Muito se fala de fake news, termo inventado por Donald Trump: notícias falsas ou parciais, escritas omitindo parte da verdade para manipular a opinião pública. Elas são um problema real. Mas as fake news sempre existiram; a novidade é apenas o nome. Há fake news antiquíssimas. Na sociedade sempre houve visões concorrentes e notícias intencionalmente falsas. Tendem a surgir onde é mais intenso o conflito social, mas são algo típico da política em todos os tempos e lugares. Algumas fake news são prontamente desmentidas, outras não: persistem e passam às vezes até como versão principal.
É mentira, por exemplo, que a independência do Brasil fosse um movimento popular, desejado pela população. Os jornais da época nem falavam desse assunto até poucas semanas antes do grito do Ipiranga; tratou-se de um movimento de elite de poucos personagens potentes – para sermos mais corretos, foi uma secessão, coisa que ninguém diz.
Também não é verdade que a Inglaterra queria acabar com a escravidão “por interesse” – muito pelo contrário! O movimento abolicionista começou fortemente baseado em questões morais. Os mesmos ingleses tiveram de convencer os compatriotas que era possível ter atividade econômica e produzir bens e serviços sem escravidão.
Infelizmente, muitas vezes a história oficial é uma grande mentira, cumprindo uma função política e de controle social
É mentira que Brasil e Paraguai foram levados à guerra pela Inglaterra, e que o Brasil teria matado 95% da população masculina do Paraguai (as melhores estimativas falam de 8,7%, ou no máximo 18%). E o presidente paraguaio Solano López não era um bom mocinho que só queria a independência; era um ditador odiado em sua pátria, que mandou milhares de compatriotas ao massacre e um país à ruina, por questão de honra pessoal.
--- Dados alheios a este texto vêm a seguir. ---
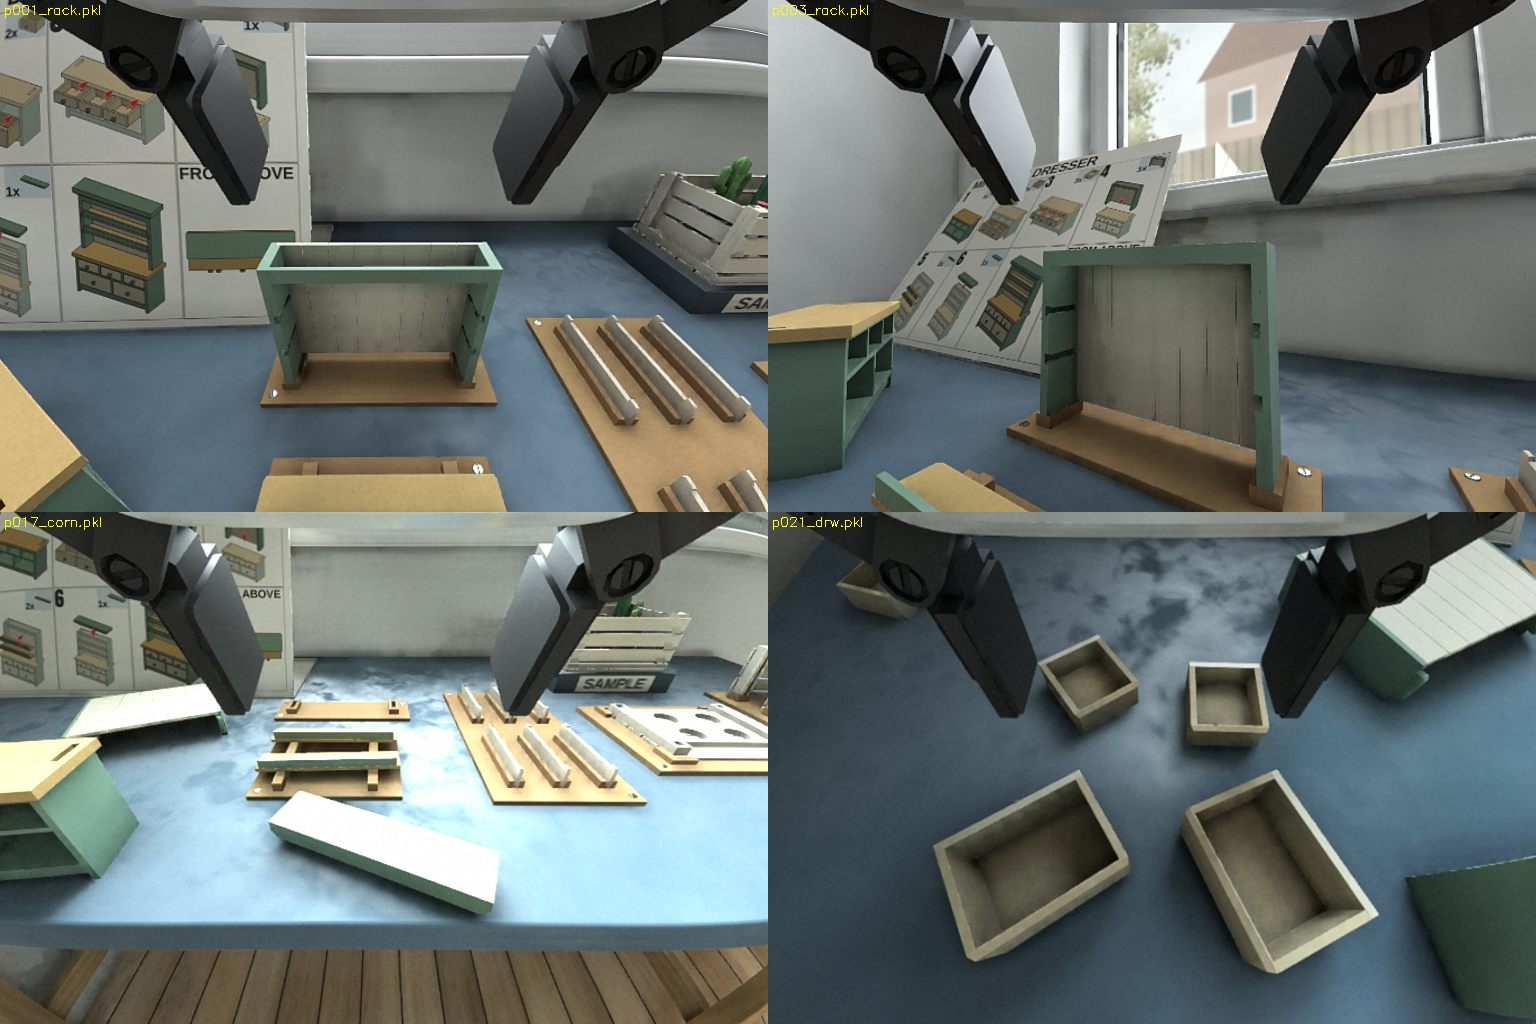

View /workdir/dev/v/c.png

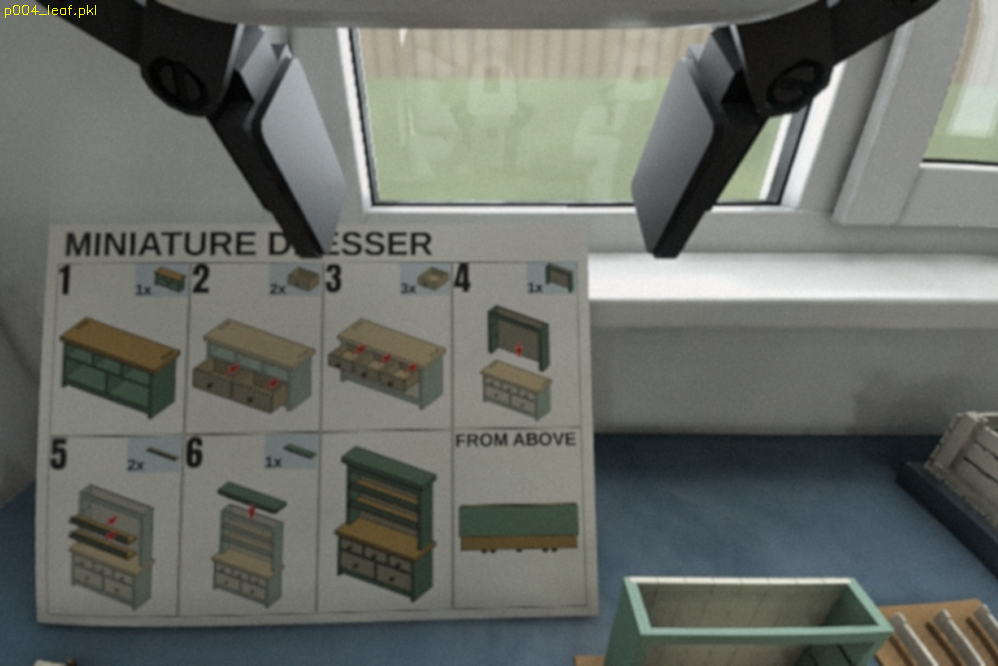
Não é verdade que o Brasil é um “país capitalista”. No Índice de Liberdade Econômica da Heritage Foundation, o Brasil está na 124.ª posição (de 184 países), entre as nações com as economias menos livres do mundo.
Não se fala, ainda, que a instauração da República foi um golpe; que o chamado “pai dos pobres” era, na verdade, um ditador como qualquer outro (os programas sociais e assistenciais nasceram naquela época em todo o Ocidente, sendo fruto de uma época histórica); que a Coluna Prestes matava, estuprava, incendiava e roubava pobres cidadãos comuns e agricultores por onde passava; que só a Intentona Comunista matou mais que toda a ditadura militar em 30 anos.
Até em assuntos mais amenos as fake news perduram. Não é verdade que Santos-Dumont seja o inventor do avião; nenhum país do mundo o considera como tal, ninguém nem o conhece. Todos, não só nos Estados Unidos, sabem que foram os irmãos Wright, cujo avião voava de verdade, mais alto, por mais tempo e em distância maior. A feijoada não é africana e nem de origem popular: tem origem no Império Romano, e todos os países europeus herdeiros de Roma faziam ou fazem misturas similares, como a famosa cassoulet francesa e o bollito misto italiano. No Brasil, a versão com feijão preto ficou famosa primeiro entre os mais ricos. O café, hoje considerado típico produto brasileiro (o Brasil é o maior produtor e exportador do mundo), não é autóctone: em 1713, Francisco de Melo Palheta o roubou na Guiana Francesa e o trouxe para o Pará.
Infelizmente, muitas vezes a história oficial é uma grande mentira, cumprindo uma função política e de controle social. A missão não é a busca pela verdade, mas a manipulação da opinião pública. E é grave não ter uma verdade estabelecida sobre grandes fatos da história do país. A história e a identidade coletiva não podem repousar em cima de mentiras.
Se as fake news são um problema, o que fazer com as fake news que perduram décadas e séculos, as fake olds? Os mesmos que mentiram e mentem sobre fake olds querem hoje resolver as fake news. É muito provável que se regulamentem as segundas sem resolver antes as primeiras. Como disse Edmund Burke, “um povo que não conhece sua história está fadado a repeti-la” – fake olds e fake news incluídas.